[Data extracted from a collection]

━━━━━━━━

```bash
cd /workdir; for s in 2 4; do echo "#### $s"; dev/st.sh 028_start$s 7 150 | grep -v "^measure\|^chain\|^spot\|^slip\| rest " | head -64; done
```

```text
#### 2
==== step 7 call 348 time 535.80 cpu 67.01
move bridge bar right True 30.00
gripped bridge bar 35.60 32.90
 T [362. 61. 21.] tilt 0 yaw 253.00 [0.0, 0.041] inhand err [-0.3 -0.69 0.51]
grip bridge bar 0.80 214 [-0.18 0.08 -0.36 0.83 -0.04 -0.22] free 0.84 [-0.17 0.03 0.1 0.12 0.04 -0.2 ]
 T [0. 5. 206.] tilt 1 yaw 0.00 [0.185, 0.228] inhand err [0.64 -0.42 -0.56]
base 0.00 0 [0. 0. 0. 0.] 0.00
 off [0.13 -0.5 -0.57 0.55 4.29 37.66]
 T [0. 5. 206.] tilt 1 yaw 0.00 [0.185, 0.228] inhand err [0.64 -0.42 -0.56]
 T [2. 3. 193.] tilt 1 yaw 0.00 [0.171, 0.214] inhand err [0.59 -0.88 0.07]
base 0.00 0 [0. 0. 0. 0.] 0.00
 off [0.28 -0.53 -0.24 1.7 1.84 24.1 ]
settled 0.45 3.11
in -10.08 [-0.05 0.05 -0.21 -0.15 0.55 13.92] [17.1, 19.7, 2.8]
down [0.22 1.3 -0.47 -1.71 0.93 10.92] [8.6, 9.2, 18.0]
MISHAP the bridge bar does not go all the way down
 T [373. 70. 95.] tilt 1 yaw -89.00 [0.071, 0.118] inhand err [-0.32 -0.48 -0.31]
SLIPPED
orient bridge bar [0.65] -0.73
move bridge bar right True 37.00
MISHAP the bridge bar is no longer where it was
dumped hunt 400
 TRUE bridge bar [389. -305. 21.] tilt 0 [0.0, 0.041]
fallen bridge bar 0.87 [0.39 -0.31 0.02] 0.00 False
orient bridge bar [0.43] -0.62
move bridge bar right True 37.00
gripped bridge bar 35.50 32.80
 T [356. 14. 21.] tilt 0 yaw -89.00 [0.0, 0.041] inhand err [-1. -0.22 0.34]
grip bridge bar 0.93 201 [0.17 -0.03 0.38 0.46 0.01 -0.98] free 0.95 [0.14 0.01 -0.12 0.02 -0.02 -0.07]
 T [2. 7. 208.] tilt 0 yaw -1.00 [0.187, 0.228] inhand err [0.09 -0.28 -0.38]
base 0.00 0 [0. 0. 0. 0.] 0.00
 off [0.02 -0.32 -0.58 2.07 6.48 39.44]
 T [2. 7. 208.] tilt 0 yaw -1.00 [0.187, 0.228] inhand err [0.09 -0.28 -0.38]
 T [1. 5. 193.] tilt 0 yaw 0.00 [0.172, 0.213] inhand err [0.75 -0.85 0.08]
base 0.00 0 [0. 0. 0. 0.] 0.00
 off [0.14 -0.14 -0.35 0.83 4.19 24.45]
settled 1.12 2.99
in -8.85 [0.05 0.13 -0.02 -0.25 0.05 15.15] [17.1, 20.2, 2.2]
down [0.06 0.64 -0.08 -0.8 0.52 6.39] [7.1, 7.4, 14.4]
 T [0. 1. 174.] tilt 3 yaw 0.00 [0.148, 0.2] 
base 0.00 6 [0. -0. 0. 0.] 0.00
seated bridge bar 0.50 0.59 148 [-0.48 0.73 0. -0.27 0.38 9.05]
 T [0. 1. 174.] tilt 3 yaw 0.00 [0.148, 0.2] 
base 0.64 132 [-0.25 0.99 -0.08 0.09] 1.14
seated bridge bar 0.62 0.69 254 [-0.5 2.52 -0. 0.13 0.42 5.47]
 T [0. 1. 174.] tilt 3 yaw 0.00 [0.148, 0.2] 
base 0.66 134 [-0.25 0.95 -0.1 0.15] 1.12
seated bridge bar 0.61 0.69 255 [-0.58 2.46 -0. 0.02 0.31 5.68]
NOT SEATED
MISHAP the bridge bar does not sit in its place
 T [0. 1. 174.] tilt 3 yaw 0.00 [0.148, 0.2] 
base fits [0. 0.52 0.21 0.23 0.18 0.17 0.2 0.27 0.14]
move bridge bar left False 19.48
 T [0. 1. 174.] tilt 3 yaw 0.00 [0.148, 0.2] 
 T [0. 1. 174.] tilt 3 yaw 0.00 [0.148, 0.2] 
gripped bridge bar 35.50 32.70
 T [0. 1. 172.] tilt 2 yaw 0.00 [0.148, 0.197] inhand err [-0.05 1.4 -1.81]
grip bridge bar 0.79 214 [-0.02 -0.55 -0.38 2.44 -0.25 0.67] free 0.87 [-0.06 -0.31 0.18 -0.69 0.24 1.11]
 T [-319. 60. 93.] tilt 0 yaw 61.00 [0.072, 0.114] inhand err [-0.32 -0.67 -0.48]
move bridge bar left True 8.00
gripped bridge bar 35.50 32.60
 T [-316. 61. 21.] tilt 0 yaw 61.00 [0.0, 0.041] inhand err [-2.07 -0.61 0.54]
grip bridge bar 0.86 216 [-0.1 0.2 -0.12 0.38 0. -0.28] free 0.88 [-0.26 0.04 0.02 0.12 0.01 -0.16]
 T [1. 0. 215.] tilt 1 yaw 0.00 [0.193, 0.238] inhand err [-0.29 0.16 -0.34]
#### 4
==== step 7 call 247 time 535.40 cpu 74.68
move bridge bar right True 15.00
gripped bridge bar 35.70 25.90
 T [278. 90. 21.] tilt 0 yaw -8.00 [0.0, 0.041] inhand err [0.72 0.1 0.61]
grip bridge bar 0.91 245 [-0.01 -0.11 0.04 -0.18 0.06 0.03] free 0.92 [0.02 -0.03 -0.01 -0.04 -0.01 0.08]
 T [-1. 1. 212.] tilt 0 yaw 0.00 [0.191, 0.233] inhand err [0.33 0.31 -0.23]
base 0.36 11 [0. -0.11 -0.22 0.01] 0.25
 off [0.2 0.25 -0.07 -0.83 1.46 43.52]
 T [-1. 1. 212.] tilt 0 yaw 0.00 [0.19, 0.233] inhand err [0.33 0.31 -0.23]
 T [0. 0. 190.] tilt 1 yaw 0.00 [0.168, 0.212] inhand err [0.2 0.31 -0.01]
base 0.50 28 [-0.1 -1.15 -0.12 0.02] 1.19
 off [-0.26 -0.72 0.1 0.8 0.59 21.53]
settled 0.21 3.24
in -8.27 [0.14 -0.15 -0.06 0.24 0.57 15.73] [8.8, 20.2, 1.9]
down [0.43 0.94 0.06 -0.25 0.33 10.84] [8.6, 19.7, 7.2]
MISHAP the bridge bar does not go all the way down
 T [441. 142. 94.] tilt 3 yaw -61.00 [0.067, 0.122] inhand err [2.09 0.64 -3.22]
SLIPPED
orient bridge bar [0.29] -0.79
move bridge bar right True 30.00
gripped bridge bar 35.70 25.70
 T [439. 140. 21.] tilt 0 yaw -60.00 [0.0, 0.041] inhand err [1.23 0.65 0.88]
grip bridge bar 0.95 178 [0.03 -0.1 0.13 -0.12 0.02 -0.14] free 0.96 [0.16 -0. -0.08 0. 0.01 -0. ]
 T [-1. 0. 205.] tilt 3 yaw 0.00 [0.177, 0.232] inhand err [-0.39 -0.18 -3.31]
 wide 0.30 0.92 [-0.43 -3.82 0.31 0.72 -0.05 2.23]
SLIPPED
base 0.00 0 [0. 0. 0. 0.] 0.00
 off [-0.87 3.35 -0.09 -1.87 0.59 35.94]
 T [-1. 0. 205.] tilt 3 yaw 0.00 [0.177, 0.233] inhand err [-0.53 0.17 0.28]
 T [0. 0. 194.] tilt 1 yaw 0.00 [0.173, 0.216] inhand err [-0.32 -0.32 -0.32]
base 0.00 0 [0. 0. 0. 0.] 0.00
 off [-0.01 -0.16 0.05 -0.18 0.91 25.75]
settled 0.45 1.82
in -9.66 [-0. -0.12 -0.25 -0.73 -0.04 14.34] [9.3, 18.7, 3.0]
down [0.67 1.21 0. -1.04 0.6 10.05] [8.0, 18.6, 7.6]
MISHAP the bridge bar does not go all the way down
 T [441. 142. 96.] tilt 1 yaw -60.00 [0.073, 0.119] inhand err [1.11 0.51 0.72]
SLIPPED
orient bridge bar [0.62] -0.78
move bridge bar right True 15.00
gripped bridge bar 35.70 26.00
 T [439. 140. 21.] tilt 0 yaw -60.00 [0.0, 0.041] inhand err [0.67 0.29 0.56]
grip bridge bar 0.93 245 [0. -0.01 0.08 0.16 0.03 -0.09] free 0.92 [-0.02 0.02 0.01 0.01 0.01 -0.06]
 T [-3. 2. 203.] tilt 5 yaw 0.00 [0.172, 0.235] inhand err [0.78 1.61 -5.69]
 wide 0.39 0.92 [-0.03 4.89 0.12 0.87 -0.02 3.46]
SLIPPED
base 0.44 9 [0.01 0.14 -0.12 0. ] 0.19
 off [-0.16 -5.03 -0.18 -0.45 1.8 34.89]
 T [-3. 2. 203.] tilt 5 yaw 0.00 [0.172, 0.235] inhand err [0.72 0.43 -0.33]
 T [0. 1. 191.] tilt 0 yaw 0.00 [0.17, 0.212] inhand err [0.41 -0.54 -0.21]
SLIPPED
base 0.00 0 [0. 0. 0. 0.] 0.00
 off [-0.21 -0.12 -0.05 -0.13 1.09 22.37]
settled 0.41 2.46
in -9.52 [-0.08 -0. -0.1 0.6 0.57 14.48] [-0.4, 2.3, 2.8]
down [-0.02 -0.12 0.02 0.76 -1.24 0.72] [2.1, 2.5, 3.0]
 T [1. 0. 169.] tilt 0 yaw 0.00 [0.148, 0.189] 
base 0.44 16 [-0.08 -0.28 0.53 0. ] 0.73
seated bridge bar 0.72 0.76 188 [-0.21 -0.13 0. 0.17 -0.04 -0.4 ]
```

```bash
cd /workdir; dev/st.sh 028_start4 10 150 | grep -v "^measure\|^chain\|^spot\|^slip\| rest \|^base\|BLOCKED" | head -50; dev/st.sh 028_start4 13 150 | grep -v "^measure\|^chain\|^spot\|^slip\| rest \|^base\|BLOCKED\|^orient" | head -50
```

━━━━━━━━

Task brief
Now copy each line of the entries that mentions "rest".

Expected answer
cd /workdir; for s in 2 4; do echo "#### $s"; dev/st.sh 028_start$s 7 150 | grep -v "^measure\|^chain\|^spot\|^slip\| rest " | head -64; done
cd /workdir; dev/st.sh 028_start4 10 150 | grep -v "^measure\|^chain\|^spot\|^slip\| rest \|^base\|BLOCKED" | head -50; dev/st.sh 028_start4 13 150 | grep -v "^measure\|^chain\|^spot\|^slip\| rest \|^base\|BLOCKED\|^orient" | head -50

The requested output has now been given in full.